The application of FL in choice experiments is still relatively uncommon though increasing examples can be found. One of the early applications of FL in CE can be found in Hoogendoorn-Lanser and Hoogendoorn (2000) who applied the FL technique to analyse travel choice behaviour where the travellers’ perception and appraisal of the trip attributes were considered to be vague. In this case, in-vehicle time, access, egress and waiting times (at first stop and at transfers) formed the main attributes in the choice set while fuzzy utility of the alternative formed the output variable in the FL system. The premise of this paper was that people’s perception of time is subjective and hence FL theory was applied to model the impact of travel time. In order to obtain a rule base that optimises the percentage correct predicted, the authors applied Genetic Algorithm (GA) where the subset of
optimal rules were selected from the total possible rules. The authors found that compared to the logit model, the FL model with GA yielded significantly better model with fewer set of decision rules required to correctly approximate travellers’
choices. Thus in this case, the FL method was found to be a good descriptive tool for human behaviour.
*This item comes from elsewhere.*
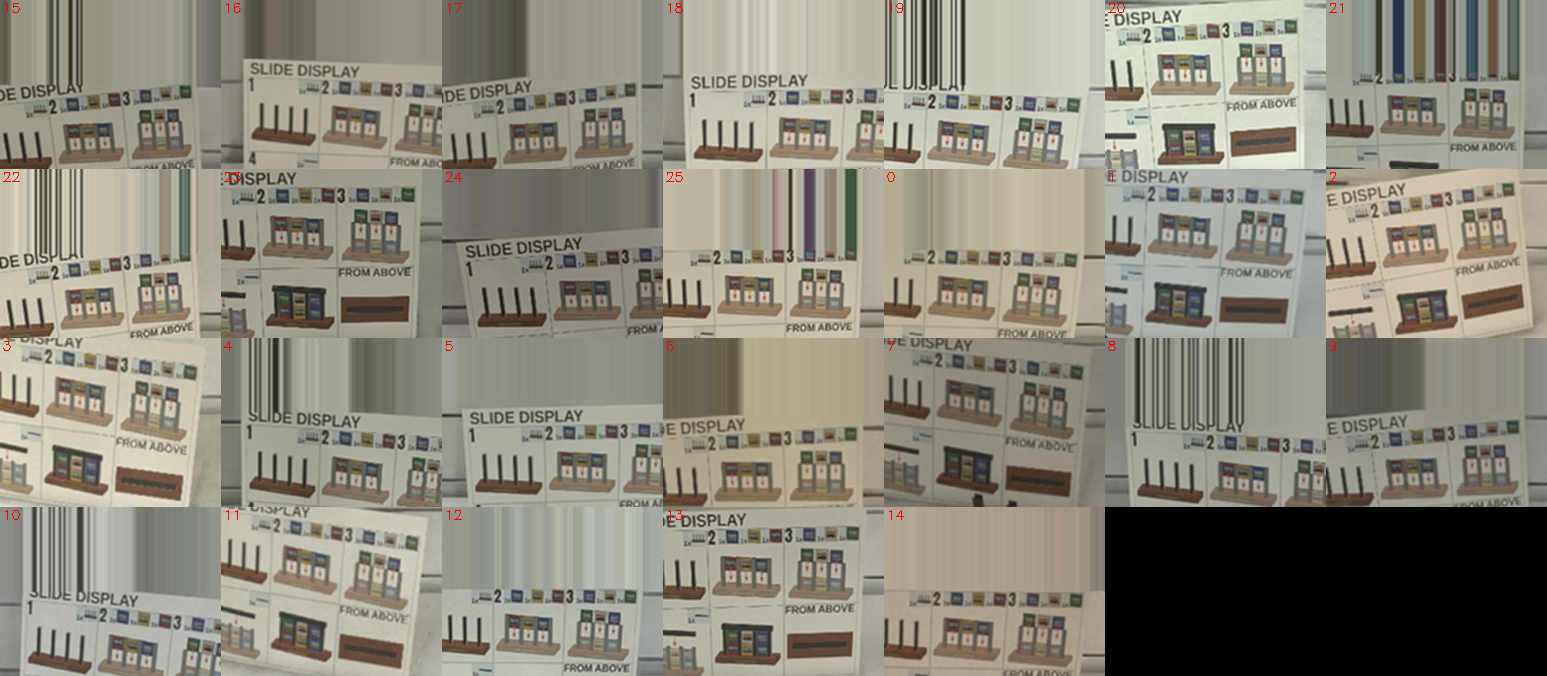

Another application of FL in mode choice analysis was conducted by Mizutani and Akiyama (2001). In this case, the authors developed a multinomial logit model with fuzzy utility function for different mode choices and several explanatory variables. Fuzzy utility which formed the output was classified into ‘positive’ and
‘negative’ values while the effect of each explanatory variable on utility was incorporated into the system through fuzzy rules. Using trial and error as well as GA, the authors estimated the values of the linguistic variables as well as the parameters of the membership function that comprised the FIS. While this approach provided a unique perspective to model travel choice, the authors only related the effect of each input variable on the fuzzy utility. Thus, no rules were developed which incorporated the combined effect of various inputs on respondents’ choice.
In yet another application of the FL method to mode choice analysis, Cantarella and Fedele (2003) developed a fuzzy utility model (FUM) with several attributes where fuzzy utility can be depicted as a choice fraction vector which is a function of the core vector. The core vector in this case reflects the difference between the deterministic utilities of the alternatives. By considering the width of the fuzzy density function, the parameters associated with the core vector were estimated by trying to reproduce the observed choices. The distance between the observed and modelled values provided an estimate on the relative effectiveness of the set of parameters with the minimum of the values leading to the final parameter estimation. While this appears as a plausible method of parameter estimation, the authors do not explicitly specify the method. Moreover, with the trial-and-error procedure, this process can be cumbersome.
Using a neuro-fuzzy method to estimate rule weights and parameters for the fuzzy membership function, Vythoulkas and Koutsopoulos (2003) applied the FL theory
in modelling discrete choice from mode choice. Travel time, travel cost and access/egress time formed the main attributes in the choice experiment which were incorporated in the FIS using the difference method. The output of the FIS comprised of five membership functions reflecting the preference level for each of the alternatives (train and car). The rule base in this study was based on each alternative. By examining the effect of different rules base on the percentage correct predicted, the authors sought to emphasise the importance of optimal weights on correct prediction. It was observed that with the deterministic choice rules, the correct prediction increased from 72.3% in case of equal weights to 77%
when optimal weights were used. While neuro-fuzzy method had been shown to model respondents’ decision-making fairly well, the authors also acknowledged that defining the criteria for calibration, development of rules base and the calibration of parameters posed some difficulty with the implementation of this method.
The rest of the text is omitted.